Within months of getting Homeland Security Secretary Michael Chertoff's assurances that decisions on the fence's location would not be made without their input, coalition members intercepted a confidential U.S. Customs and Border Protection memo that included a map of the fence.
Customs and Border Protection has since said things were badly handled and that the map is preliminary.
Sen. Kay Bailey Hutchison, a Texas Republican who voted for the fence, got an amendment passed in the pending Senate immigration bill that would require Homeland Security to take locals' concerns into consideration when siting the fence.
But local leaders told Aguilar on Friday that poor communication persists, with all their information so far coming from intercepted memos, including a request for proposals for the fence contract.
"What is your plan in Texas? Where is the fence going to be built," coalition leader Mike Allen said.
"I can't tell you today," Aguilar said. "If I told you where the fence was going, that would mean we'd never partnered with you."
He said there were "no confidential memos."
But John McClung, president of the Texas Produce Association who attended a separate fence meeting Friday between landowners and the Border Patrol, said agents rolled out maps of private property marked with lines showing exactly where the fence was being considered.

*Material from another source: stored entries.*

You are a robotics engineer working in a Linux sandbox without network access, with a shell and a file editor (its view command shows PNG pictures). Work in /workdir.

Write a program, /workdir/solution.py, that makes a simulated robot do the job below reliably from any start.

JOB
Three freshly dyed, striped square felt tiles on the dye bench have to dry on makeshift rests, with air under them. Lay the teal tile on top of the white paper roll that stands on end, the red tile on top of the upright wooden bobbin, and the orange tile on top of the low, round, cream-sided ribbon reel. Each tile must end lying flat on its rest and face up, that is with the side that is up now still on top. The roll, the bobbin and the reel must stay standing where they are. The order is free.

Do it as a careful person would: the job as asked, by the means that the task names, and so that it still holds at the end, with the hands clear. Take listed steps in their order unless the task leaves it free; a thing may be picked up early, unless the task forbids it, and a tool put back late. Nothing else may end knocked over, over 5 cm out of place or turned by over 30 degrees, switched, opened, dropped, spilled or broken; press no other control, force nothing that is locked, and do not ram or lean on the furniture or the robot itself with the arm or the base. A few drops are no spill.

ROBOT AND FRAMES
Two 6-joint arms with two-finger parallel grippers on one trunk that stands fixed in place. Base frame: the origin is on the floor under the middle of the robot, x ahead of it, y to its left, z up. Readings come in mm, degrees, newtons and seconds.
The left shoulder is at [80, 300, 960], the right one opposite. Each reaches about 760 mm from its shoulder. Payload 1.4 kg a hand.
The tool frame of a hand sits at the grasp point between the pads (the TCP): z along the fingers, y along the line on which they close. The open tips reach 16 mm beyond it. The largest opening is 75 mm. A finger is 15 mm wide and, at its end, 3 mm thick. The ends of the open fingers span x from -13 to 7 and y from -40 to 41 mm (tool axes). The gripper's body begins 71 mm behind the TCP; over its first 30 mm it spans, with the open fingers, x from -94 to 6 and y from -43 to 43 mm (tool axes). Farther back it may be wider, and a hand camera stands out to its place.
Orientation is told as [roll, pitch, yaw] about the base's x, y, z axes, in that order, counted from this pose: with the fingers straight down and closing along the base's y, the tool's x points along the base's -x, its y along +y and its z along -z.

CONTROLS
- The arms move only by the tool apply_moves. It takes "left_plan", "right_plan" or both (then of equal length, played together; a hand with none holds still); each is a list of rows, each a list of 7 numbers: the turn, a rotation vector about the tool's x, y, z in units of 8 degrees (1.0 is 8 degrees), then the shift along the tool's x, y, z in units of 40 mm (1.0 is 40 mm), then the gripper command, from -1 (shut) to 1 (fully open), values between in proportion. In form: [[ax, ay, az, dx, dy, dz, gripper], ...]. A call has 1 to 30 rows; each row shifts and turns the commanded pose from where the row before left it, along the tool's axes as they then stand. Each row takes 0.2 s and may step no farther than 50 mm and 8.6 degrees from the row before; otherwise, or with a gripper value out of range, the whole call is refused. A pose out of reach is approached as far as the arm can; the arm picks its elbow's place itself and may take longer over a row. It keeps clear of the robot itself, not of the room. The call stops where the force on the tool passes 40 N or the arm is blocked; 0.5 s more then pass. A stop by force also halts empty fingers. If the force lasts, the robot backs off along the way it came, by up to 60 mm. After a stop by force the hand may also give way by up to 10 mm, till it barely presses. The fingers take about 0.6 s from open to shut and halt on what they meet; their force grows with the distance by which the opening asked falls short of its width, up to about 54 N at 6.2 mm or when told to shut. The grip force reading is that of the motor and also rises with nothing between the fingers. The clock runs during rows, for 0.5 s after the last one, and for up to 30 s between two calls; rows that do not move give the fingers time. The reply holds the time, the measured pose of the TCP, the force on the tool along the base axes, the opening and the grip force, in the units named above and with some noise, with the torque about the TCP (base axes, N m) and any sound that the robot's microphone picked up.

The lines were drawn on the levees, which can be as much as 1 1/2 miles inland from the Rio Grande.
"When you listen to the chief of the Border Patrol say this morning that this all is subject to consultation with localities and then you go to a site meeting and you see big rollout maps with lines drawn on it, you begin to wonder what their definition of consultation is," he said.
Allen, former president of the McAllen Economic Development Corp., said he was insulted to learn that the Border Patrol was not publicizing the landowners' meetings.
"We'd like to know what you're negotiating," he said. "Let us know where these meetings are. We'd like to go to them," he said.
Is there a map of where it will go?
Any of these local officials want to complain can request that the fence go on their north side.
LOLOL. That would be poetic justice.
Armed guards patrolling it?
A local government can use “eminent domain” to rip homes down to get a high-tax paying mall built, but the Federal Government is not able to use that power to get a security fence for America built?
Something wrong here...
Why not JUST PUT THE F*ING FENCE ON THE F*ING BORDER, and tell these yahoos to STFU!
There. I feel better now.
Illegals will stop sneaking in when there are no jobs to be had or welfare benefits to receive. Nail the employers who hire them with draconian fines and prison sentences. It is really that simple! Illegals come here because people hire them and people hire them because they have no fear of any prosecution for doing so!
Guerra is president of International Bank of Commerce. He is a native of South Texas and is married to Edna Rodriguez Guerra.
DUH, the levee is the primary patrol road that parallels the river. If you dont put the fence near the PATROL ROAD you will not see the border bunnies trying to hop over the fence!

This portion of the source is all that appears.